Я выбралась из машины, и томный плеск волны стал громче, в воздухе пахло морем.

Мы поднялись по белым ступеням и вошли в зал, полный воздуха, тепла и простора, но еще слабо освещенный невзошедшим солнцем.

– Спит еще, наверное, - сказал Вадим.

– Кто здесь? - раздался голос сверху, легким эхом отразившись от почти зеркальных стен. Было, очевидно, душновато, потому что хотелось пройтись по этим стенам босиком, в длинной и красивой развевающейся одежде - хотя по стенам ходят только мухи, которые с нашей точки зрения выглядят совсем иначе.

Через полчаса мы втроем сидели за круглым столиком и пили растворимый кофе (то есть, кофе пили только они, а я пила чай), потом взошло солнце, и я пошла на второй этаж спать.

Отключаться я начала почти сразу, да только как-то не до конца, и сквозь полусон мне почудилось, будто до меня долетают снизу обрывки беседы. Разговор шел обо мне.

– Ты кого ко мне привез? - спросил после довольно длинной паузы хозяин дома.

– Это… - начал Вадим.

– Нет, я спрашиваю, ты кого ко мне привез? - перебил его владелец виллы уже более экспрессивно. - Я в первый раз вижу эту женщину, но мне и то уже все ясно. С такой лучше даже на улице не сталкиваться никогда, а не то что…

– Почему? - явно опешил Вадим.

– Неужели ты не видишь? Ей стоит только пожелать, стоит только произнести вслух от всего сердца, или даже просто мысленно, от всей души, и здесь камня на камне не останется или, наоборот, все расцветет среди зимы - это какой на нее найдет стих.

– Почему? - как-то очень долго помолчав, опять спросил Вадим. Можно не сомневаться, что в эту минуту он мысленно сосчитал пустые бутылки, стоявшие на подоконнике в минуту нашего прихода.

– …Но она, к счастью, никогда не может пожелать кому-то плохое от всего сердца - возможно, в это все и дело, - продолжал собеседник Вадима. - Что? Как это почему? - дошел до него, наконец, вопрос Вадима. - Что ты чувствуешь, когда на нее смотришь?

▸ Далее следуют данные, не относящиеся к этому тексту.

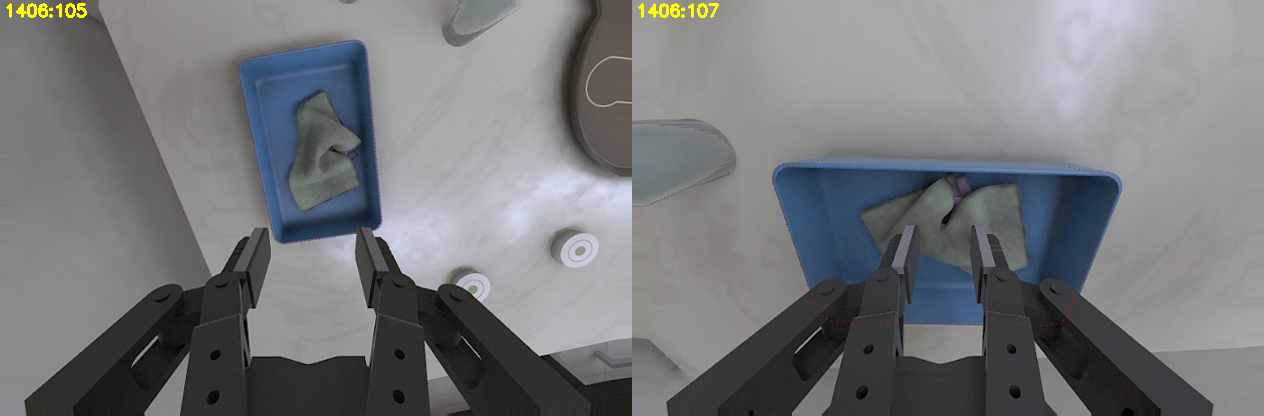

– Жалко очень, - неожиданно сказал мой приятель. - А почему - сам не знаю. Помочь хочется. Защитить. Сочувствуешь. Тяжело ей, наверное, на свете живется.

– Ей живется легко, - объяснил хозяин. - Представь, если даже тебе, уж извини меня, такой дряни - прости еще раз, но я тебя не первый год знаю - хочется, как ты выражаешься, ей помочь, защитить, что же должен чувствовать… ОН…

Я кажется, совсем засыпала, или уже совсем спала, потому что это слово - "ОН" - отразилось вдруг от всех стеклянных стен тысячекратным хрустальным звоном и ушло в голубое небо, и рассеялось в нем, как фимиам, но не исчезло, а разлилось, раскрылось цветами в райских садах…

– Но к счастью, - продолжал хозяин виллы, - к счастью, не все поддаются этому влиянию, и мне не хочется ни пожалеть ее, ни помочь.

Я смотрела на позолоченную статуэтку, на тропическое растение в бокале рядом с нею, на закрытые жалюзи, расписанные африканскими раскрытыми цветами, и думала, как же здесь хорошо, и как же я мечтаю владеть таким чудесным, замечательным домом у самого моря…

* * *

– Как вам хорошо, как бы я хотела быть на вашем месте! - восклицала я, спускаясь по лестнице, проснувшись после заката. - Честное слово, я даже мечтаю, чтобы эта вилла принадлежала мне и только мне! А где у вас душевая?

Они по-прежнему сидели внизу, где я их и оставила.

– То есть, - глядя на меня и почему-то побледнев и запинаясь, не сразу ответил мне хозяин, - то есть, вы хотите иметь… именно вот этот дом?…

– Ты хотела сказать - "такой", как этот? - вкрадчиво спросил Вадим, делая ударение на слове "такой".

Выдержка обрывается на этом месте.